Tonight is the night—the big game, the “super bowl,” the face-off between the Philadelphia Eagles and the New England Patriots. And you thought I didn’t pay attention to sports! I had one person this week tell me the most important part of the game is actually the first half, when the majority of the new commercials are shown—because ultimately, in today’s world, it’s not about who wins or loses, but who has the best commercial. Last year’s Super Bowl brought in $419 million from advertising alone. Over the last ten years, advertising revenue from the Super Bowl has risen 87%. This year, it’s reported that advertisers are paying NBC “north of $5 million” for 30 seconds of airtime, and that doesn’t include the cost of production for the commercials. It shows, again, how much value companies put on reaching the expected 111 million television viewers. There are virtually no other moments during the year when so much of the nation is gathered in one place, and so this one night has become the ideal venue and perhaps the most valuable night for advertisers. By tomorrow morning, we’ll all be talking about how well they did, or didn’t, do.

$5 million for 30 seconds. That’s nearly $200,000 per second. That’s a lot of value begging for your eyes and ears and attention (and wallets!). And yet, as advertisers remind us day in and day out, we’re willing to spend most anything on things that we value, things that are important to us. And it’s not just money. We spend time, energy, and other resources to support or purchase things that are important to us. So, as Christians, how does the way we use what we have indicate what’s important to us? A research project from Lifeway Research last year found that 9 out of 10 Americans report owning a Bible; many own more than one. Personally, I have forty different Bibles sitting in my office—it’s a bit of an addiction (or occupational hazard) with me!
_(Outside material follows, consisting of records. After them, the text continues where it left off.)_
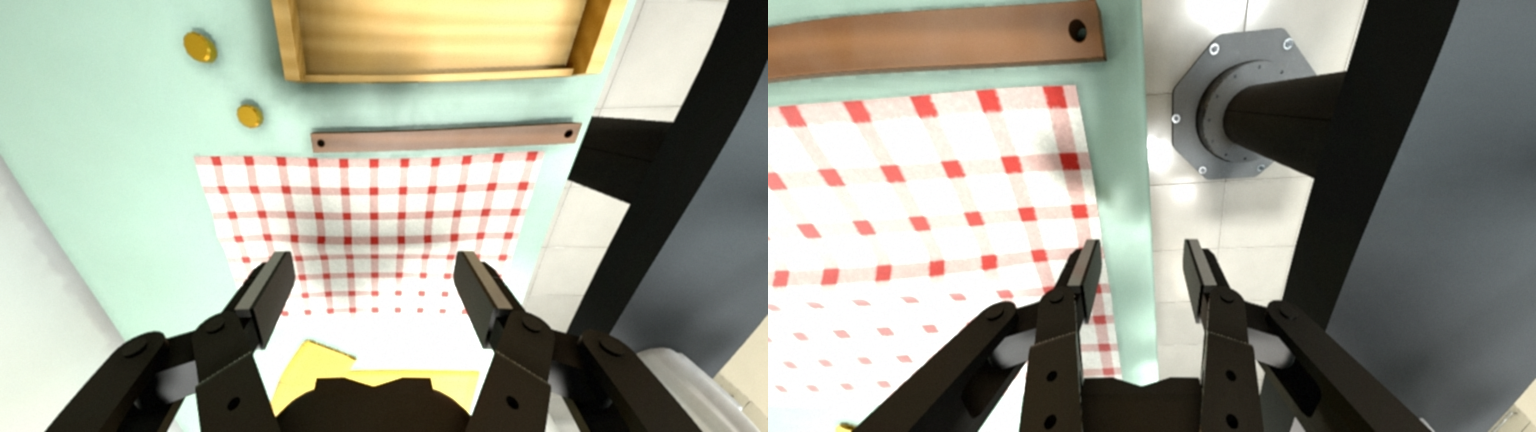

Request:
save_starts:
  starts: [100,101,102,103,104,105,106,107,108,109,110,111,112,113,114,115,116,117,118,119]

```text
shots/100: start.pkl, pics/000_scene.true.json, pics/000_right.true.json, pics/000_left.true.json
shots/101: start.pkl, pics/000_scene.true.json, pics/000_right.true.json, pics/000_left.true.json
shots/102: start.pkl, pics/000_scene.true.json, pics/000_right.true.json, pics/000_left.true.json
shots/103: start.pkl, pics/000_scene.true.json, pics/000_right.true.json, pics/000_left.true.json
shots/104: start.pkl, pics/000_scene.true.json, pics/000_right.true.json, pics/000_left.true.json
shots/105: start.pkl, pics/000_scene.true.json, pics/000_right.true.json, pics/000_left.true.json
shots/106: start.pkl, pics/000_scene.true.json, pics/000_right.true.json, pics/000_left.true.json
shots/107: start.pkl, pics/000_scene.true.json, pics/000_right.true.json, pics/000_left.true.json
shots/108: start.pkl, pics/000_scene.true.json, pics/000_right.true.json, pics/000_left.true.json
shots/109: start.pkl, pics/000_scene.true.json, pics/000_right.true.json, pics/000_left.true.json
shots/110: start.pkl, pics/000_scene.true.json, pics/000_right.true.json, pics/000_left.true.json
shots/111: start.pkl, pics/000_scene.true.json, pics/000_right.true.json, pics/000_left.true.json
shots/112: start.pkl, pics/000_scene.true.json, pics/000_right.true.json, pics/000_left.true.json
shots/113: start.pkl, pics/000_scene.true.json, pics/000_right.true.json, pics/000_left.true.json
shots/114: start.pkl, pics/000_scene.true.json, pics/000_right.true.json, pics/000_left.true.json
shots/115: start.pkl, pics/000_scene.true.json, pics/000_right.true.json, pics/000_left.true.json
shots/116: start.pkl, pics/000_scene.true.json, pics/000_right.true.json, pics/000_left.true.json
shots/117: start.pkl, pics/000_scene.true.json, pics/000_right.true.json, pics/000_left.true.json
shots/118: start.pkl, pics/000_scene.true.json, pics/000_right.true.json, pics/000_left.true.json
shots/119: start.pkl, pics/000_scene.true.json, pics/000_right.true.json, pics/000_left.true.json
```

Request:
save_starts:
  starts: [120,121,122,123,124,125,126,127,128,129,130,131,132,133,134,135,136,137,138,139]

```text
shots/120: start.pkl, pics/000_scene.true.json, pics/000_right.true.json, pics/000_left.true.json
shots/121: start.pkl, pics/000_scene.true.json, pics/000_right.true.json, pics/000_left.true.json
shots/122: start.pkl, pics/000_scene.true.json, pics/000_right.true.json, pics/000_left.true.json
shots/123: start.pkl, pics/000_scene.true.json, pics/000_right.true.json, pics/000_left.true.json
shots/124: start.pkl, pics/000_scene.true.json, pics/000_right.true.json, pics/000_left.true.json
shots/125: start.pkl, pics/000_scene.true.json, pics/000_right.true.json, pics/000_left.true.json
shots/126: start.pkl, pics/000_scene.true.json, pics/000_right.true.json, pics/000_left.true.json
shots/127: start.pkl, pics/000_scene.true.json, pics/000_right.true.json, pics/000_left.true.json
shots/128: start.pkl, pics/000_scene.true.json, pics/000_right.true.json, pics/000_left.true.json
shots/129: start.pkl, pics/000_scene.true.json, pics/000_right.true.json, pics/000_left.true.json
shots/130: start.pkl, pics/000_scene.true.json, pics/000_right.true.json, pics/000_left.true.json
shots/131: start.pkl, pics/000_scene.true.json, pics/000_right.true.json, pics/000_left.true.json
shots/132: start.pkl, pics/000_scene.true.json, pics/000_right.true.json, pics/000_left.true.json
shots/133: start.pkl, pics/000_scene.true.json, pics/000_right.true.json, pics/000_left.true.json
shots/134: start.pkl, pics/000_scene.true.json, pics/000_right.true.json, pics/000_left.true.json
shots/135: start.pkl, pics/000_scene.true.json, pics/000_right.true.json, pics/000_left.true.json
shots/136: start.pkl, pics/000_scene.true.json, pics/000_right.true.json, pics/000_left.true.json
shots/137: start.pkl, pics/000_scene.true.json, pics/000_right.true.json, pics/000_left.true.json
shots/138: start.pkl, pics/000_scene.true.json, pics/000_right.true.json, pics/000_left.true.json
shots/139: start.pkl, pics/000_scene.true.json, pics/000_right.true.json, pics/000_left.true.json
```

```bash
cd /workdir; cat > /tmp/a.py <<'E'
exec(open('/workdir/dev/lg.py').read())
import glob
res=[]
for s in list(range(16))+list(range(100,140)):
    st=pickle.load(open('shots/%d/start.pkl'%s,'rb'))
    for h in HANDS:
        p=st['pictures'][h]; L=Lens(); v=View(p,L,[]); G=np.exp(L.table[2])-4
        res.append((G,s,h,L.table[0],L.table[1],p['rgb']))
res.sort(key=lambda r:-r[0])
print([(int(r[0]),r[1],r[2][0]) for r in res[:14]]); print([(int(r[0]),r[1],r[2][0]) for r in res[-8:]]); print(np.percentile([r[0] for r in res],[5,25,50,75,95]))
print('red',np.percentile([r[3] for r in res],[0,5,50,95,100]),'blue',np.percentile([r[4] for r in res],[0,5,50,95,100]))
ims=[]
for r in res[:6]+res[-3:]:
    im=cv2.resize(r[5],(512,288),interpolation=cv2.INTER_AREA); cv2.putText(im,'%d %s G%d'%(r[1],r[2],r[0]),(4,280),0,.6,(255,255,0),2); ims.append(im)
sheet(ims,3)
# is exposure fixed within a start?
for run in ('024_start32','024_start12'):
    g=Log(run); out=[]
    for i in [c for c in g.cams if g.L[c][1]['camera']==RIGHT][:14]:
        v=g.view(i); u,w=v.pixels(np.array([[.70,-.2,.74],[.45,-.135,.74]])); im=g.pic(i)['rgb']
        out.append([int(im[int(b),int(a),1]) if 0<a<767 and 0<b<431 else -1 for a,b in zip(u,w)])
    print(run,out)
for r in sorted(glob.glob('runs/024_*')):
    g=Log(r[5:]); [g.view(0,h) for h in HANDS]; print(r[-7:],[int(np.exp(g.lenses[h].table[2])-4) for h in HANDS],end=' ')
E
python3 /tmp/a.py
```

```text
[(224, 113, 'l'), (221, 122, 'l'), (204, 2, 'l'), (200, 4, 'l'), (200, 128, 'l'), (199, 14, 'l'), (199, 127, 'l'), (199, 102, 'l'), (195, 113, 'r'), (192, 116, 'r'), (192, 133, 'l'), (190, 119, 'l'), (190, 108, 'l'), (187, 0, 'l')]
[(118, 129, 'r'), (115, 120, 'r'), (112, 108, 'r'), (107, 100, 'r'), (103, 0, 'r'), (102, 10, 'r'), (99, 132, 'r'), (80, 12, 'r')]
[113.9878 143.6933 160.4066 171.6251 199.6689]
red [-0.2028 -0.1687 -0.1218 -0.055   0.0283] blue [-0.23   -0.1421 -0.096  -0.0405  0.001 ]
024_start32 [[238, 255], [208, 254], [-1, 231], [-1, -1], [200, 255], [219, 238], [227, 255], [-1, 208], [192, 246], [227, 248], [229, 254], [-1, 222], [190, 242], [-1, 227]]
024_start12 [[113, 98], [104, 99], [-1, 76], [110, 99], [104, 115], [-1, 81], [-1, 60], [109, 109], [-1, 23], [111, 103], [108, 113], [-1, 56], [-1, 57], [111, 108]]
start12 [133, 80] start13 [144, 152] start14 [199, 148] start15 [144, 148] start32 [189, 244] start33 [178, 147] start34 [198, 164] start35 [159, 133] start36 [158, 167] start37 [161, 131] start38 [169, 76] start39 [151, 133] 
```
But Lifeway found that few Americans actually read the Bible or take it seriously. Only 11% of Americans have read the Bible all the way through and men are worse than women at reading it on their own. 39% of men say they never read the Bible on their own. One of the conclusions of the study was this: “The only time most Americans hear from the Bible is when someone else is reading it” (https://goo.gl/WkR2fG). In many ways, we’ve become like the people who confronted the prophet Elisha. In essence, by our actions and our inaction, we tell God to just move along. What do you believe God thinks about that attitude, about what we value?

This morning, we’re finishing up our series of sermons on “God Behaving Badly,” not because we’ve covered every possible scenario or objection to belief in God. I realize some of these sermons may have raised more questions than they answered, but my hope in this series is that you have been equipped to begin seeing such passages a different way as well as being able to be one of the few who digs into the text and the background on your own, to honestly and wisely answer when people as you such questions. Maybe you’ve learned to ask better questions of the text. This morning, then, we’re going to wrap things up with a big question that a lot of people would answer “yes” to, and that’s this: is God violent? Does God use violence to solve his problems?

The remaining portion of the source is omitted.